Robert Sulentic, the Company’s Chairman and Chief Executive Officer, stated, “We are committed to providing outstanding value for our shareholders, and this combination accomplishes that objective. Our shareholders will receive value through the purchase of their shares at a very attractive price. We also believe our clients will benefit from the capabilities and resources of this expanded global platform.?

The Board of Directors of Trammell Crow Company has unanimously approved the merger agreement and has recommended to its stockholders that they approve and adopt the agreement. Completion of the transaction is conditioned on, among other things, regulatory review and approval by the Company’s stockholders. The transaction is not conditioned on the receipt of financing by CB Richard Ellis Group, Inc. The transaction is expected to close late 2006 or early 2007.

Lazard Freres & Co. LLC acted as financial advisor to the Company and provided a fairness opinion to the Board of Directors of the Company in connection with the transaction.

Founded in 1948, Trammell Crow Company is one of the largest diversified commercial real estate services companies in the world.

The Company provides brokerage, project management, building management, and development and investment services to both investors in and users of commercial real estate.

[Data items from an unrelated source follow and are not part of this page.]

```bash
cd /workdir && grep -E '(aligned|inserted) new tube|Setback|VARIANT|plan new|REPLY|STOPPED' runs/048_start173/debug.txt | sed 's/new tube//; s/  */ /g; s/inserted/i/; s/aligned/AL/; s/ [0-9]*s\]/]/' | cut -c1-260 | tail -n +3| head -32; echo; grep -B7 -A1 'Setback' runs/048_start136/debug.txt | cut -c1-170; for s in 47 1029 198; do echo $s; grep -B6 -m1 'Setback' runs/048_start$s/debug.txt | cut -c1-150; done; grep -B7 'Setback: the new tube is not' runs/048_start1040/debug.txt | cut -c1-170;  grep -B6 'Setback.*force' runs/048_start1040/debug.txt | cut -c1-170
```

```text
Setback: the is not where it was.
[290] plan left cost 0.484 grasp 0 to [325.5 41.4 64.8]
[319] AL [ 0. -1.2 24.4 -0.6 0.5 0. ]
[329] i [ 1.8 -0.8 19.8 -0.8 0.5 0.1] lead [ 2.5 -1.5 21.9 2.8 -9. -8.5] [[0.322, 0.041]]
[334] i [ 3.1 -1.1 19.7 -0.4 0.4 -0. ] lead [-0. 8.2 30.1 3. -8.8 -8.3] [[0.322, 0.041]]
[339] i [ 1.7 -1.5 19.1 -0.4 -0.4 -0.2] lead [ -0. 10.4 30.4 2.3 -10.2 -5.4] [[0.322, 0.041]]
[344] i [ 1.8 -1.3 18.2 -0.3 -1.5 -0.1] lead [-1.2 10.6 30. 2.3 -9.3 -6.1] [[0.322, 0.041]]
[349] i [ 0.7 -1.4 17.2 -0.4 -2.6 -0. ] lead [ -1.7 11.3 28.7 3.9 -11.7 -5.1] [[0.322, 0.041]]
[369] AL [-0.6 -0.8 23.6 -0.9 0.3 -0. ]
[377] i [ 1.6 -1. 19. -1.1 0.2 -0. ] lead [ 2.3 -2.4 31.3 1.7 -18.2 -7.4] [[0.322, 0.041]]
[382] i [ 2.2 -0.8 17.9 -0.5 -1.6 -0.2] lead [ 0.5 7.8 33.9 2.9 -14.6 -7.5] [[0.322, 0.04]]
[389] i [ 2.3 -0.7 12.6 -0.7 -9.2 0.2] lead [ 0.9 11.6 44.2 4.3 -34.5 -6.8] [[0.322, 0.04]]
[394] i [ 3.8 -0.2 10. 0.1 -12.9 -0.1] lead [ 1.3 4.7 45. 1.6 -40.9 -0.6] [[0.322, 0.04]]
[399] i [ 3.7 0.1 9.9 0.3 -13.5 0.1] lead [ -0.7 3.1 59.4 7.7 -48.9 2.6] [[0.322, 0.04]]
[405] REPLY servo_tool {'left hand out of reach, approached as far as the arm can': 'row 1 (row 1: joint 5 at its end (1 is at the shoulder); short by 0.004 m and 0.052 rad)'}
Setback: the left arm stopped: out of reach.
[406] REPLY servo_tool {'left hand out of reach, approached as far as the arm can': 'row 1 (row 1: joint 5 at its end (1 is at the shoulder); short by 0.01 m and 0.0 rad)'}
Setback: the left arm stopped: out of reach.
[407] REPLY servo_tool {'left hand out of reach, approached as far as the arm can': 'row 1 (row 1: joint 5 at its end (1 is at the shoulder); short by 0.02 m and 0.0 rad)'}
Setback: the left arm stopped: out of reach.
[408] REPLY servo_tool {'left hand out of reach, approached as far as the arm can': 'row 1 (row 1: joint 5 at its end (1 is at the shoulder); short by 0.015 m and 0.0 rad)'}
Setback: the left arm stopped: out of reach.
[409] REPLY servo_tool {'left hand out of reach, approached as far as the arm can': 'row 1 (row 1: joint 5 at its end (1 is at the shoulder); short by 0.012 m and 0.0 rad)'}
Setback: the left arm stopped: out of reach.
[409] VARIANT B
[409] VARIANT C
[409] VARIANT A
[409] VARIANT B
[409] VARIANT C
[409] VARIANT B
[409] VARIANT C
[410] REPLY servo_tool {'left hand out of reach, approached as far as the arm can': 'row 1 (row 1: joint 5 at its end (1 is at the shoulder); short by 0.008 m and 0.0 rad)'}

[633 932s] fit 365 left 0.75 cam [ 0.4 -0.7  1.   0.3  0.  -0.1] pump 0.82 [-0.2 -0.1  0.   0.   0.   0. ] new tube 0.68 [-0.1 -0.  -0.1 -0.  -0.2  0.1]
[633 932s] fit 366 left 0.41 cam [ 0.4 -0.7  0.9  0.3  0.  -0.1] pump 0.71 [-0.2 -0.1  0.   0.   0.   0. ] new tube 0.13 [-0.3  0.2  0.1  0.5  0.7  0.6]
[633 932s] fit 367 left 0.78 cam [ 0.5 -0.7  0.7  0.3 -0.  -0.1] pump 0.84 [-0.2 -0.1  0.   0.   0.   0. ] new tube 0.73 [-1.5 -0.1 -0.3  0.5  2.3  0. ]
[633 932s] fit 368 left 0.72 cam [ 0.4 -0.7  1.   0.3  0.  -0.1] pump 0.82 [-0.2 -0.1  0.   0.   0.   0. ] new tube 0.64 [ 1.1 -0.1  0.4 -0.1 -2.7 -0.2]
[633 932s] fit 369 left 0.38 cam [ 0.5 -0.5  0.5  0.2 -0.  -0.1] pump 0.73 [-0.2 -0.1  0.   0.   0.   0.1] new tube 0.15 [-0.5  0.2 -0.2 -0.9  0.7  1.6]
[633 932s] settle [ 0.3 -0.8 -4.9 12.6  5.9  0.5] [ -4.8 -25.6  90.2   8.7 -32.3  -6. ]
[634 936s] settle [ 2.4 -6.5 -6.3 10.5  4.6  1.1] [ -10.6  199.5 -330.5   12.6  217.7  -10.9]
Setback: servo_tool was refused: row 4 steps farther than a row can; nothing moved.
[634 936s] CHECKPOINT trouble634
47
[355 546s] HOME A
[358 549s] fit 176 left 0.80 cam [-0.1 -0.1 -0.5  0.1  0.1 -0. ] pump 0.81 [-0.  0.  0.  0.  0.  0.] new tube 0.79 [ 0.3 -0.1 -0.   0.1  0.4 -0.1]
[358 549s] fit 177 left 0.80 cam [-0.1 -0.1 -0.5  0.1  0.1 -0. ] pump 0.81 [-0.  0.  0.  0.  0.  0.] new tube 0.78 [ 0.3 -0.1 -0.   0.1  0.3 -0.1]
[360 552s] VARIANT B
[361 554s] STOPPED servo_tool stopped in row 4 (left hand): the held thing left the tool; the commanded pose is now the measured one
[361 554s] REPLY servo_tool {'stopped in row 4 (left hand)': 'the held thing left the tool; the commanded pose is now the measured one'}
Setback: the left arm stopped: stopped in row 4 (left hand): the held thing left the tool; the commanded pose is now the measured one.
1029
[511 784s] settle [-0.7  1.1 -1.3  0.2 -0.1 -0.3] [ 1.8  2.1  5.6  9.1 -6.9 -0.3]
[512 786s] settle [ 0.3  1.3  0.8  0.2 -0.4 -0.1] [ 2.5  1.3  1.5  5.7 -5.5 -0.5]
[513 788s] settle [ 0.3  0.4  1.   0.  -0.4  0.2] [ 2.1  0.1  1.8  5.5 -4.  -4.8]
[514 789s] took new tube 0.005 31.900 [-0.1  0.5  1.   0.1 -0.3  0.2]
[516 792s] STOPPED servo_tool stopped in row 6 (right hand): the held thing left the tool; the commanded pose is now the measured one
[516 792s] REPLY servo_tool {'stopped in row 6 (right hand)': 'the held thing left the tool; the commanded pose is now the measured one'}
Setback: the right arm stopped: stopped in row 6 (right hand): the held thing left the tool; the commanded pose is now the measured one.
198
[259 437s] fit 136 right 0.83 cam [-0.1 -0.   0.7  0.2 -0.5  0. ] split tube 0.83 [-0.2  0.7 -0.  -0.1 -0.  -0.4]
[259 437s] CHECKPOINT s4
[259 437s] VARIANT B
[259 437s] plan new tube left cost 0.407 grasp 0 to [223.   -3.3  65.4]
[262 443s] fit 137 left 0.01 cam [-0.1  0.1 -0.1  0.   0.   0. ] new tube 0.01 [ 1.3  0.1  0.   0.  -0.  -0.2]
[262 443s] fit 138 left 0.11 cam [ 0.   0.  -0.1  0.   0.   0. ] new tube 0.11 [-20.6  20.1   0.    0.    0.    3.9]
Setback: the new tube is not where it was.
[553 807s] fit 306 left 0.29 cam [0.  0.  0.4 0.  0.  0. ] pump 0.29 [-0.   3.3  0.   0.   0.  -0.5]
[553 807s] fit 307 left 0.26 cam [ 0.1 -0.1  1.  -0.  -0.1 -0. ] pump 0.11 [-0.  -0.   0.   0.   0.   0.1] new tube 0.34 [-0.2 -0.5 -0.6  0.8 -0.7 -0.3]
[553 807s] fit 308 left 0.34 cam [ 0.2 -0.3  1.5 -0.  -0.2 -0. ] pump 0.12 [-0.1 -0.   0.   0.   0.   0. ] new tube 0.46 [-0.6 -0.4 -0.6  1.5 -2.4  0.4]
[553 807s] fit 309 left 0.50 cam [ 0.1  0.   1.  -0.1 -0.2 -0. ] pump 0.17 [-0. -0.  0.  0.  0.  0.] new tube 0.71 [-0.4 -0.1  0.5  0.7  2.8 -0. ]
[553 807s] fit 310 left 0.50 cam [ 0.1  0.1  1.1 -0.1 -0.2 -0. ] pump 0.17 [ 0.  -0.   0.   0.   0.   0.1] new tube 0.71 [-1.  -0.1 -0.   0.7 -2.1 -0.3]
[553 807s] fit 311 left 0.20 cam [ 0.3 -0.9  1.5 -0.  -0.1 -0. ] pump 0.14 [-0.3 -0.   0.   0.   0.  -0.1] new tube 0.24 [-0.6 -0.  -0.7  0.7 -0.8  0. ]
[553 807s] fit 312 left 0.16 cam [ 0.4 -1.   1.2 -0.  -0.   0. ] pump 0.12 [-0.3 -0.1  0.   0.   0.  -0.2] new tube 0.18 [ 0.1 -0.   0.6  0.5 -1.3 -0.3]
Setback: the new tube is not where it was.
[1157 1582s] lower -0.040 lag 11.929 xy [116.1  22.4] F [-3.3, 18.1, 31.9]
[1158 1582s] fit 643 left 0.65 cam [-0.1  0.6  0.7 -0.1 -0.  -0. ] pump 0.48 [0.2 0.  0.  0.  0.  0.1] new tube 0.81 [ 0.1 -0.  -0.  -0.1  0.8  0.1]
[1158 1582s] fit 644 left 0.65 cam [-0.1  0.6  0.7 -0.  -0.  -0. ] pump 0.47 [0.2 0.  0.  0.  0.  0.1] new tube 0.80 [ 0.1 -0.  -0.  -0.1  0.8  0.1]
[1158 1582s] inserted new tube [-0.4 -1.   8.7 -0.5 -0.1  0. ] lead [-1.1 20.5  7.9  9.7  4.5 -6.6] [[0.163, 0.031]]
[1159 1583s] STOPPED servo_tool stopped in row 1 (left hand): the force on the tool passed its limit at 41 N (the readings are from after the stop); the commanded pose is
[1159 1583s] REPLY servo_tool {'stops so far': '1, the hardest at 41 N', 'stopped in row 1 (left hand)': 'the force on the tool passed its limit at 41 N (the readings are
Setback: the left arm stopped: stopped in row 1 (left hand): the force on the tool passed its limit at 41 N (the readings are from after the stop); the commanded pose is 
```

In addition to its full service offices located throughout the United States, the Company has offices in Canada, Europe, Asia and Latin/South America focused on the delivery of real estate services to user clients. The Company delivers brokerage services outside the United States through strategic alliances with leading providers.

The Company delivers building management, brokerage, and project management services in India through Trammell Crow Meghraj, India’s leading property services company jointly owned by the Company and certain international partners.

Trammell Crow Company is traded on the New York Stock Exchange under the ticker symbol “TCC” and is located on the World Wide Web at www.trammellcrow.com.